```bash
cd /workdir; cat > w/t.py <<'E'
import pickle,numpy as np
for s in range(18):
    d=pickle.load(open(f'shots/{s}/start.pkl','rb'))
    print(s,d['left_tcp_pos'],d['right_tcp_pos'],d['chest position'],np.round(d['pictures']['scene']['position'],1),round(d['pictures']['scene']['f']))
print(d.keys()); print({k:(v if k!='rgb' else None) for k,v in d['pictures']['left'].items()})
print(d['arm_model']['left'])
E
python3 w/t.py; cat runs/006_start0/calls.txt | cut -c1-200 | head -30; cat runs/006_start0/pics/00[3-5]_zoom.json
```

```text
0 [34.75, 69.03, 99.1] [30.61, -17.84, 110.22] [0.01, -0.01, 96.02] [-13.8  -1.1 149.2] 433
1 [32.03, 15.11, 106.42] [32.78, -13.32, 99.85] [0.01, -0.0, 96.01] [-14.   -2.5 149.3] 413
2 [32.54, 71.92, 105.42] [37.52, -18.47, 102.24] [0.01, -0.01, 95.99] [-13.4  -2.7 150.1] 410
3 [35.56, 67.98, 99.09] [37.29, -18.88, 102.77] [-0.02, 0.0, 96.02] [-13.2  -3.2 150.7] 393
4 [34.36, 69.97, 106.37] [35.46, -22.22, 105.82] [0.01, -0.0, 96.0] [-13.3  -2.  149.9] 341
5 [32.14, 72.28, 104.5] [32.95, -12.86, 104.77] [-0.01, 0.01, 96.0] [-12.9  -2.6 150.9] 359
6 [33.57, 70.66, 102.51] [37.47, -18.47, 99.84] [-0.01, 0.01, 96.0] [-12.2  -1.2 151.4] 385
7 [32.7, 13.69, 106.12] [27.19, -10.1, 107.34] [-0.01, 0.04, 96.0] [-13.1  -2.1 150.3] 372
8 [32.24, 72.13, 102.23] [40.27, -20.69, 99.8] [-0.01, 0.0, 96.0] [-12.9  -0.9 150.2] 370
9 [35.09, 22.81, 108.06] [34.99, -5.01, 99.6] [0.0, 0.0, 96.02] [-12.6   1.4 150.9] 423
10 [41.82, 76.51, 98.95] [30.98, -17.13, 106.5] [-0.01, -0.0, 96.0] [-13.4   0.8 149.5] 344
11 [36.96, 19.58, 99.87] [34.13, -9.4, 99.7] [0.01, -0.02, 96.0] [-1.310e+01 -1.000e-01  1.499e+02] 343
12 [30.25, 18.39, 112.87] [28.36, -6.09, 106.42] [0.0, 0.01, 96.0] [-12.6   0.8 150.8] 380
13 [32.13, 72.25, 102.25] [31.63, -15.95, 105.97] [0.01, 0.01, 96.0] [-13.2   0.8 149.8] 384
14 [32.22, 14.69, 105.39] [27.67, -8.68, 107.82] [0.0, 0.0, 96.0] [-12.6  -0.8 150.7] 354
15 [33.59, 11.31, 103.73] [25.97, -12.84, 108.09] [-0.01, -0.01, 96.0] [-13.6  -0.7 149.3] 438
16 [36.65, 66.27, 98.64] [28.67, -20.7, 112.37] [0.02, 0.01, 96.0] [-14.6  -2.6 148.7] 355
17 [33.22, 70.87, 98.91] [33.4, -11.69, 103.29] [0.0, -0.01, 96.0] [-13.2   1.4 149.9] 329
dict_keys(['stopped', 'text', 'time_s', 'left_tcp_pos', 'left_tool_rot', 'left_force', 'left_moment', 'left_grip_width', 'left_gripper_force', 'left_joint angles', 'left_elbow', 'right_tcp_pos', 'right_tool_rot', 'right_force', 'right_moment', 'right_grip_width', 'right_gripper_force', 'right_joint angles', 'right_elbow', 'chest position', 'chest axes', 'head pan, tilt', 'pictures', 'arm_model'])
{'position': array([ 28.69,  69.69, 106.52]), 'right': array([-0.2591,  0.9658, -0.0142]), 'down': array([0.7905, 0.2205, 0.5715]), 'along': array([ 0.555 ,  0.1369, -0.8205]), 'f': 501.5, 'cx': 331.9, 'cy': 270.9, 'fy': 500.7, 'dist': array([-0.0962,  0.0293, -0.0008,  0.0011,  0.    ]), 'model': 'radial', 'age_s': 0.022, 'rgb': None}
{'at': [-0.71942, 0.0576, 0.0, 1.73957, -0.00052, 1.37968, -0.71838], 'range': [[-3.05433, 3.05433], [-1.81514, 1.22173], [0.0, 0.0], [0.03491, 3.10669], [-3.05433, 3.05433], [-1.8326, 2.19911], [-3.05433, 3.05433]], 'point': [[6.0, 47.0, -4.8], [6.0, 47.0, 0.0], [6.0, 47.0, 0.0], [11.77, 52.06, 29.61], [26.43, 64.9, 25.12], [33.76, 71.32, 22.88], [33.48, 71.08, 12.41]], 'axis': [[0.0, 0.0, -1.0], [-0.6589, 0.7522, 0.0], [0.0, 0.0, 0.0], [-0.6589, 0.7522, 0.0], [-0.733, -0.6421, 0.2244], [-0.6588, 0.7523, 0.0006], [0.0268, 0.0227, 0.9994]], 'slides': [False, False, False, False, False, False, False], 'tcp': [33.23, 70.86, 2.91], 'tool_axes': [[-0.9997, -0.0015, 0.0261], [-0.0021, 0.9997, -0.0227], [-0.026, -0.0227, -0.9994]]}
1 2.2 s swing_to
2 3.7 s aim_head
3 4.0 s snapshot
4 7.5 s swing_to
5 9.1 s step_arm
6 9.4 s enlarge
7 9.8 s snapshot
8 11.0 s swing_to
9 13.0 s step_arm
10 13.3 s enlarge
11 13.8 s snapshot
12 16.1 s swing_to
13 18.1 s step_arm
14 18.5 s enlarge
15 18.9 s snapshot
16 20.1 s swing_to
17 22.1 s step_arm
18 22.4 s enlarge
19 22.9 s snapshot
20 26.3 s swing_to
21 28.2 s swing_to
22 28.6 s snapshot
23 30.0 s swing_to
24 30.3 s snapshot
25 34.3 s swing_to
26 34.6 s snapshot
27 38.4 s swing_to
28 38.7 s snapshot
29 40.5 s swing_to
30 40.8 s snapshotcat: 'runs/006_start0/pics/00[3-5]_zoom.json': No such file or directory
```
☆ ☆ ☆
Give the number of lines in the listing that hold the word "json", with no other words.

2